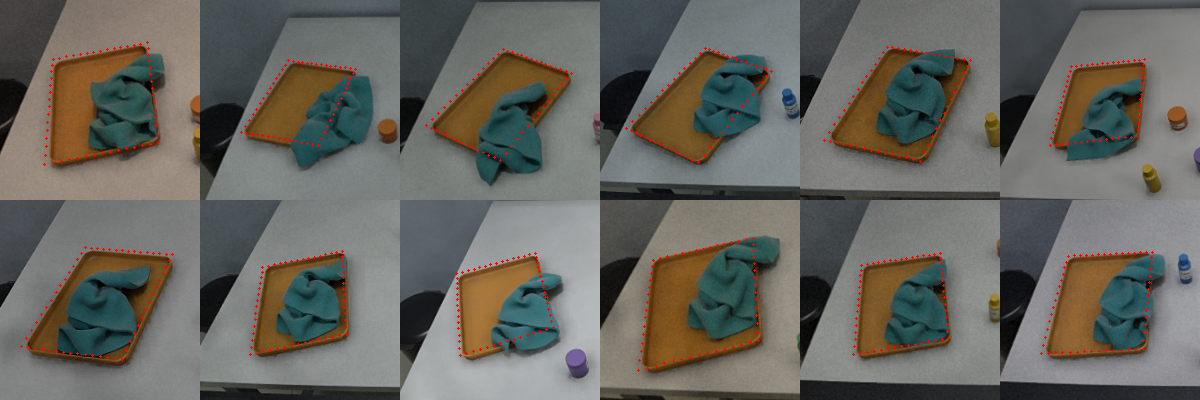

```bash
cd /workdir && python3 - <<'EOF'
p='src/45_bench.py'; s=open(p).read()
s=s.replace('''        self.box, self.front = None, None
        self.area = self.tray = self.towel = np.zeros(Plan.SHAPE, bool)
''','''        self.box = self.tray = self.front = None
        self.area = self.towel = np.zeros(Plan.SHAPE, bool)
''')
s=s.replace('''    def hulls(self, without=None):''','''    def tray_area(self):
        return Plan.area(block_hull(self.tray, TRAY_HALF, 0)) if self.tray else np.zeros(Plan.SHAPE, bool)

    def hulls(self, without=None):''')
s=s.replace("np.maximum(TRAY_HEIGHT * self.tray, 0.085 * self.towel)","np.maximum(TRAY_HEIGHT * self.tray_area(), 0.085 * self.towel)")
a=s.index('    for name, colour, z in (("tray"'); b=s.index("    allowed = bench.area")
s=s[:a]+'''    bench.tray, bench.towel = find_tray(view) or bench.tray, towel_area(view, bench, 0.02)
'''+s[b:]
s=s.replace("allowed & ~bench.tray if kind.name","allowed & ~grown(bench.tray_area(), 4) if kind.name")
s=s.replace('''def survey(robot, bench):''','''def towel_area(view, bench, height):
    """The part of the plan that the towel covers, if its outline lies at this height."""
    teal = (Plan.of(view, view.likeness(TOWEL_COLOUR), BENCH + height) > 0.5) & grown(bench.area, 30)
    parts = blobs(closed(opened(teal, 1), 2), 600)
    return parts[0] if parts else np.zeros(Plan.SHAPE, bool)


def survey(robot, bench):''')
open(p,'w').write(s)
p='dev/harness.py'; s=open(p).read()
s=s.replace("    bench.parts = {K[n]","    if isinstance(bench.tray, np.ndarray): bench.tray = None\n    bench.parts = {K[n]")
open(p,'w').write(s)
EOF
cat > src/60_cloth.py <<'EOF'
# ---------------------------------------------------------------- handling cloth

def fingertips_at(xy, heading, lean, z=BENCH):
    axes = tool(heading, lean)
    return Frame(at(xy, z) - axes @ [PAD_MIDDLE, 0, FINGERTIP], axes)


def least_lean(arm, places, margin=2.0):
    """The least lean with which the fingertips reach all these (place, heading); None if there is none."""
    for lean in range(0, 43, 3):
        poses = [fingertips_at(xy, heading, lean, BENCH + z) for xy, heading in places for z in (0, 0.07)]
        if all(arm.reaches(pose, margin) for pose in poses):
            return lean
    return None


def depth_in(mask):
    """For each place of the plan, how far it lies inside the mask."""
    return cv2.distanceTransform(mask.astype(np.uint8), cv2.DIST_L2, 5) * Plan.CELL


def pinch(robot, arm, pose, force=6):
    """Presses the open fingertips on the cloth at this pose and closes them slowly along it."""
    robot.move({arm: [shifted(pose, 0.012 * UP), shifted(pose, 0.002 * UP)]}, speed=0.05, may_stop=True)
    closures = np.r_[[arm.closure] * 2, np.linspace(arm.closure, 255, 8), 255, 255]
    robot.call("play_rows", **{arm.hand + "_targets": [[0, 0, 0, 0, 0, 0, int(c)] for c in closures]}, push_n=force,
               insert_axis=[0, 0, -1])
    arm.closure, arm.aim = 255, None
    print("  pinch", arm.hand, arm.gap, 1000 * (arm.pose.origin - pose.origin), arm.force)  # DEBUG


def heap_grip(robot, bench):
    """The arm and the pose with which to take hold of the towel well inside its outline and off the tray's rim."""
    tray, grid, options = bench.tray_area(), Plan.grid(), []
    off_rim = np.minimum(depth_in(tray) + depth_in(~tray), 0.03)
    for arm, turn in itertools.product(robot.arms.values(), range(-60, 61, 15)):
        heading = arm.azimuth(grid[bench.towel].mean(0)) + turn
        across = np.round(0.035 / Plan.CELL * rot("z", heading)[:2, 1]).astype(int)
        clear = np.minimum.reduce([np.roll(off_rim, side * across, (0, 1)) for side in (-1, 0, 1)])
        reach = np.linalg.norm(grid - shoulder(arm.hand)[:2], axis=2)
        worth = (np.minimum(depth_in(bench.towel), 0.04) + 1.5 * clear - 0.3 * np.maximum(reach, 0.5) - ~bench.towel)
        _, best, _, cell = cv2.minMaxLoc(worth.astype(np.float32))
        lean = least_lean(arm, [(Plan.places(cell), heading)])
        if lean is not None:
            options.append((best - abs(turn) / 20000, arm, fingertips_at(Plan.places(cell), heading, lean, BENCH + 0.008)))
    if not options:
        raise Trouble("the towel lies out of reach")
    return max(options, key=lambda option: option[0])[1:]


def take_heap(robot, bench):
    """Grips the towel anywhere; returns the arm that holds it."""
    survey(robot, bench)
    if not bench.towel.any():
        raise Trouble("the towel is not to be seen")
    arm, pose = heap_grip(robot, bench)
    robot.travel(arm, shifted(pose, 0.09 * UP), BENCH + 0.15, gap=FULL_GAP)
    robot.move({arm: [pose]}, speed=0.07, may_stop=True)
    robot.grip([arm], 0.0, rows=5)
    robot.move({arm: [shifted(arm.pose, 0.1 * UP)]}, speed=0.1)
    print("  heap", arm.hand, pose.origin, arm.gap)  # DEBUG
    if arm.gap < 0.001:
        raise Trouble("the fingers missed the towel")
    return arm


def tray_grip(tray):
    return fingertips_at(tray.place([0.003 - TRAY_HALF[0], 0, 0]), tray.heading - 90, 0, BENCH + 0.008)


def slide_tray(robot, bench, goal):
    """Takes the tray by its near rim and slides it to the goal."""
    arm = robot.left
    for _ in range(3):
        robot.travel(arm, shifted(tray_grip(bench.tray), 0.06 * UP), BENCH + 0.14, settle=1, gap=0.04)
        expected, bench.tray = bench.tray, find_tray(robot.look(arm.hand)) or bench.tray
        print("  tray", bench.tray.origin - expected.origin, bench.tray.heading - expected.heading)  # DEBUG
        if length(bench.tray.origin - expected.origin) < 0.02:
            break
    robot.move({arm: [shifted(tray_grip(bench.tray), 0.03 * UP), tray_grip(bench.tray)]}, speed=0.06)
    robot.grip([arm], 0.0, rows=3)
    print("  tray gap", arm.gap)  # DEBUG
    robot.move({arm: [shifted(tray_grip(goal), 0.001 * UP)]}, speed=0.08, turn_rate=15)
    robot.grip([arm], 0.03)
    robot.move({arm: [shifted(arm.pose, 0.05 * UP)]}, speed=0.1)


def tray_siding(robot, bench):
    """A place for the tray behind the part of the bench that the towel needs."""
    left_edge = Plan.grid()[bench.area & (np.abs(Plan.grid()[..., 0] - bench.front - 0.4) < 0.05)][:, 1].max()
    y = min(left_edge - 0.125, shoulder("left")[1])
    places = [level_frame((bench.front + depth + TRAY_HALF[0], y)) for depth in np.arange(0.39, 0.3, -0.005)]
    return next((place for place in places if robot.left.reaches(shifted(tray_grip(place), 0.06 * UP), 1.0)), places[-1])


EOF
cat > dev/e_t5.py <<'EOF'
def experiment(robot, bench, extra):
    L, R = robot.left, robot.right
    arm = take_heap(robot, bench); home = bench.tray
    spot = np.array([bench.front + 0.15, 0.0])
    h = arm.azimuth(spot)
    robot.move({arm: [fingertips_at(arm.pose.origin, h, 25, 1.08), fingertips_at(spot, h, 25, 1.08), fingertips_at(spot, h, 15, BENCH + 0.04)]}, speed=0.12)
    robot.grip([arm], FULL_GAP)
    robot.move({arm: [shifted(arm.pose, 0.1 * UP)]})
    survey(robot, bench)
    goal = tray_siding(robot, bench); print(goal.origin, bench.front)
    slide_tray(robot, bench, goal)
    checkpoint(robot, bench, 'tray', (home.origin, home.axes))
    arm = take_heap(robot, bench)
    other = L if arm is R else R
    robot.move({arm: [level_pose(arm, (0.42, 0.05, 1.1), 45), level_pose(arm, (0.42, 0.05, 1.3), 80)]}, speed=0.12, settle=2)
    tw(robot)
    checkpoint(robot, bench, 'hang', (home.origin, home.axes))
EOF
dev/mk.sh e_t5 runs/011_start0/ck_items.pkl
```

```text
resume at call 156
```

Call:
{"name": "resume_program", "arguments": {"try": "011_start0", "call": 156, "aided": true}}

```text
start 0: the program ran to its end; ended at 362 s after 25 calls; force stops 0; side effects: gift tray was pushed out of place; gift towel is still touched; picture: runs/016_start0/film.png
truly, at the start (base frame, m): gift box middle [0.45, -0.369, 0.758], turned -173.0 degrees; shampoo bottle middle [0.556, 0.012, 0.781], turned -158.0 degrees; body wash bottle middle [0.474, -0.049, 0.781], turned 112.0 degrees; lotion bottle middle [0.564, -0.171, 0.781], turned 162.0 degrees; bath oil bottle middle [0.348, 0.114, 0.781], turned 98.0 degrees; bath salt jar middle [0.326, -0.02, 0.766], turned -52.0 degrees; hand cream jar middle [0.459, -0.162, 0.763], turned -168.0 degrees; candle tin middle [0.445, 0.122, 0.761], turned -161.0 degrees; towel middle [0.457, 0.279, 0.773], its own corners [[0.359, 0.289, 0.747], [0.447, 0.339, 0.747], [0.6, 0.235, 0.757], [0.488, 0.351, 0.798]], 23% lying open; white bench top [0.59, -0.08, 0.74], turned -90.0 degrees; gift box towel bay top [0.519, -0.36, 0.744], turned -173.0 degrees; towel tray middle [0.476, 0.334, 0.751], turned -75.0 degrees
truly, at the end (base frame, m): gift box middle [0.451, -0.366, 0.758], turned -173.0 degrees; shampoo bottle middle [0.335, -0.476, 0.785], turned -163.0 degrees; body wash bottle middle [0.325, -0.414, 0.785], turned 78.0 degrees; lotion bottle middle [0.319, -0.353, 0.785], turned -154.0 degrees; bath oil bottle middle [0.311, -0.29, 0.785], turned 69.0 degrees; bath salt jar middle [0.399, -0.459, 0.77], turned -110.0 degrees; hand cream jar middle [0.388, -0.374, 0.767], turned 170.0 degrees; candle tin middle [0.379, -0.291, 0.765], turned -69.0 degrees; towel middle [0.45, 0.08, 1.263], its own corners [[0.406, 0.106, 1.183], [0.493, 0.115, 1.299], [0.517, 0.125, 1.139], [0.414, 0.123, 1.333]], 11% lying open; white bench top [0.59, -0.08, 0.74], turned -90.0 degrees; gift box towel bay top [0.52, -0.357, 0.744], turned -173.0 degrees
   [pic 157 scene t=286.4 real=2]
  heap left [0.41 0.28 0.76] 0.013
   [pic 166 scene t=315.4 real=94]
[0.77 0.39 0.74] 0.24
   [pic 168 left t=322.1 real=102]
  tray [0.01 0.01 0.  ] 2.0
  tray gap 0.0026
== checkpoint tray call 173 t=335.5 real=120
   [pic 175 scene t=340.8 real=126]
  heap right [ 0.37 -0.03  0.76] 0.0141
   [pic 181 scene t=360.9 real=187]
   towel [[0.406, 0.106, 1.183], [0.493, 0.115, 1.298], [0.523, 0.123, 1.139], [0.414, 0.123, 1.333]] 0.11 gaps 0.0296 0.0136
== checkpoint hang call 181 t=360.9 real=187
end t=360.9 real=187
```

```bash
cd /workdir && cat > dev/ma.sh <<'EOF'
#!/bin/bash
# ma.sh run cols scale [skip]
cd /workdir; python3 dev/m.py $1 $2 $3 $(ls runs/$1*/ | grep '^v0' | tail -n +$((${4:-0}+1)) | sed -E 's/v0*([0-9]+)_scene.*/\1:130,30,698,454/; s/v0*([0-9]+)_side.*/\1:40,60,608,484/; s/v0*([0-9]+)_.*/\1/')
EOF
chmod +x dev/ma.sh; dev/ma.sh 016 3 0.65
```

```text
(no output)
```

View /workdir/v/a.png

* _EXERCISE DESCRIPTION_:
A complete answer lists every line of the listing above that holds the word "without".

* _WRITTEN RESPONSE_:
s=s.replace('''    def hulls(self, without=None):''','''    def tray_area(self):
    def hulls(self, without=None):''')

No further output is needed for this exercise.